Some of this may delight members of the Next Generation Mobile Networks Alliance (NGMN), a club of Tier 1 telcos with headquarters in Germany. In a white paper published in late 2023, it insisted the new standard "must not inherently trigger a hardware refresh of 5G RAN [radio access network] infrastructure." Ideally, said the NGMN, 6G will be realizable through "software-based feature upgrades of existing network elements."
It has now followed up with a new white paper about "network architecture evolution" toward 6G. The timing is of interest. Four weeks from now, after MWC attendees have recovered from the excesses of Barcelona, some 800 people will travel to Incheon in South Korea for a critical workshop overseen by the 3GPP, the umbrella group for regional standards bodies in mobile. Its job is to sketch out a vision and priorities for 6G.
There's a RAT in the kitchen
The most interesting part of the new NGMN white paper concerns the RAN, simply because it consumes the biggest chunk of any telco's capital expenditure. When they deployed 5G, operators were at least making use of the same orthogonal frequency division multiplexing (OFDM) technology at the heart of 4G. But 6G holds out the possibility of adopting a completely new air interface, or what the NGMN refers to as a radio access technology (RAT, not to be mistaken with the furry form that chews through wires). And a new 6G RAT would lead to more network "complexity," a word chief technology officers loathe, because it would inevitably leave telcos with multiple RATs to manage, according to the NGMN.

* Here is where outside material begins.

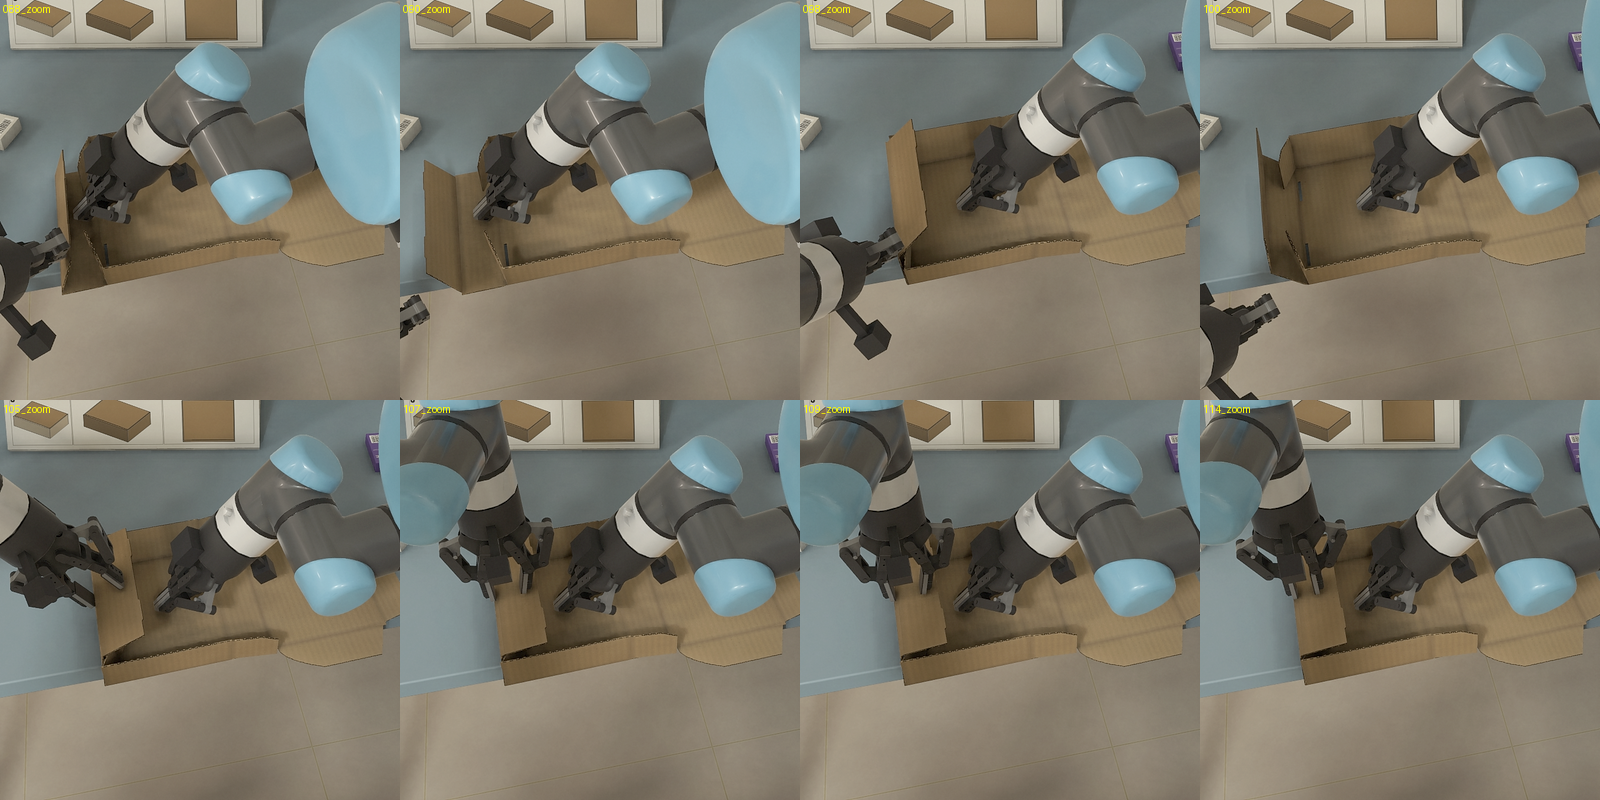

Why bother? The obvious answer is that a new RAT would result in "improved efficiency and lower cost," writes the NGMN. Yet some telco executives, including Andrea Dona, the chief network officer of Vodafone UK, have previously downplayed the attractions of what they have seen. Nevertheless, Cohere Technologies, a startup much admired by Vodafone for its universal spectrum multiplier technology, has for a long time been touting orthogonal time frequency space (OTFS) as a possible OFDM successor and 6G candidate.
That's significant because the people now running Cohere are the same ones who sold Flarion, a pioneer in OFDM, to Qualcomm in 2006 for about $805 million. When LexisNexis recently published a new ranking of 5G patent owners based on the essential value of those patents, Qualcomm was out in front.
A technology that excites Earl Lum, the president of EJL Wireless Research, comes from an Austin-based startup called SpectralDSP. Its proprietary variant of "single carrier" OFDM (SC-OFDM) would easily meet 6G criteria, boosting wireless download speeds by 75% and upload speeds by 90%, said Lum on LinkedIn. SpectralDSP's tech, importantly, would require no hardware changes, according to Lum.